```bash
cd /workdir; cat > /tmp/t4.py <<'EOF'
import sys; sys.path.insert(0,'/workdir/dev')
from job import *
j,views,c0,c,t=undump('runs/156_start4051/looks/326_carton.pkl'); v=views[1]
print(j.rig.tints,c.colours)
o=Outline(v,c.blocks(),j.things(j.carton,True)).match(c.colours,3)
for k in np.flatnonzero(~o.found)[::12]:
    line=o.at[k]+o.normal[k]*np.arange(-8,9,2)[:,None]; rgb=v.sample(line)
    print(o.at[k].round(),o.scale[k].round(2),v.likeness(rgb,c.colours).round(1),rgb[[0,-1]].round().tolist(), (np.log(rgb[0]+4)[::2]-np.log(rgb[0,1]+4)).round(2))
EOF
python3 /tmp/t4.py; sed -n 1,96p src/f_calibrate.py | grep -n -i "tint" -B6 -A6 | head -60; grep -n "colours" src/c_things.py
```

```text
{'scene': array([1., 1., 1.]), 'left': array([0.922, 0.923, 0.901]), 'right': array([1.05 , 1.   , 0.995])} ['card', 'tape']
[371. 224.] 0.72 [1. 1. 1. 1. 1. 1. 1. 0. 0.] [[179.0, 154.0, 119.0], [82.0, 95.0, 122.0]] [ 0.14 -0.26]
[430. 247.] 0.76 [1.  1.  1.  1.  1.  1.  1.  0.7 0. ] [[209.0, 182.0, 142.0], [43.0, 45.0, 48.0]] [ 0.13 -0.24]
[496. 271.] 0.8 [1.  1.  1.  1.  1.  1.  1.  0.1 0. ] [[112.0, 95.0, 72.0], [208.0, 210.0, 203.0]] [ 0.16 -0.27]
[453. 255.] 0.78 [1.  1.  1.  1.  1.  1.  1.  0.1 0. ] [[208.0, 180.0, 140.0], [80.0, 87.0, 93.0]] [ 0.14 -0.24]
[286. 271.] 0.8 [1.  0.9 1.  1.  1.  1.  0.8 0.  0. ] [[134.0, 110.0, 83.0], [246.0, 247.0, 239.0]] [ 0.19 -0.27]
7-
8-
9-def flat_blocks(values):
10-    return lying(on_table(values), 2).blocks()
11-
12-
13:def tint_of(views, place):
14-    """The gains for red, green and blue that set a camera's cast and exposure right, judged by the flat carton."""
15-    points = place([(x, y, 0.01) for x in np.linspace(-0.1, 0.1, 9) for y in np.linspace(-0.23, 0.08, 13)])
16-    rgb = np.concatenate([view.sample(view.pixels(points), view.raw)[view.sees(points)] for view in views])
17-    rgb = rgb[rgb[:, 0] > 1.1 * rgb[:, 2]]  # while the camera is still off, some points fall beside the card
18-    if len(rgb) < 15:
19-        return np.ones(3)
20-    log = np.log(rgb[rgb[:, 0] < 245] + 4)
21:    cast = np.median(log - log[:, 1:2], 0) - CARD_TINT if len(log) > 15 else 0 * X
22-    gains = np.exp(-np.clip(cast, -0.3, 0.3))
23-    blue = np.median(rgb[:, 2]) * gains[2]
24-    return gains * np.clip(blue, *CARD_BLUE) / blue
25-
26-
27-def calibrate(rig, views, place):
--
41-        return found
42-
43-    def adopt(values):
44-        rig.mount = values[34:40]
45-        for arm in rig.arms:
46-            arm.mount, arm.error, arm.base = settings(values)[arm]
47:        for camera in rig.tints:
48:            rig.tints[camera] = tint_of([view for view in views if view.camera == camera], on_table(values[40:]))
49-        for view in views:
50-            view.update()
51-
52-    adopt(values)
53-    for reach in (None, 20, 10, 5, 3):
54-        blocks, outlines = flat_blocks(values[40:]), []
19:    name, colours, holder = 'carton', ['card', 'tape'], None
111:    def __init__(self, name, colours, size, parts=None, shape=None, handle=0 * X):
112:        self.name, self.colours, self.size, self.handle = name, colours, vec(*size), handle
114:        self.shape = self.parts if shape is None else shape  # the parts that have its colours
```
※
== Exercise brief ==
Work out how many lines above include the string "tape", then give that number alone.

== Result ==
2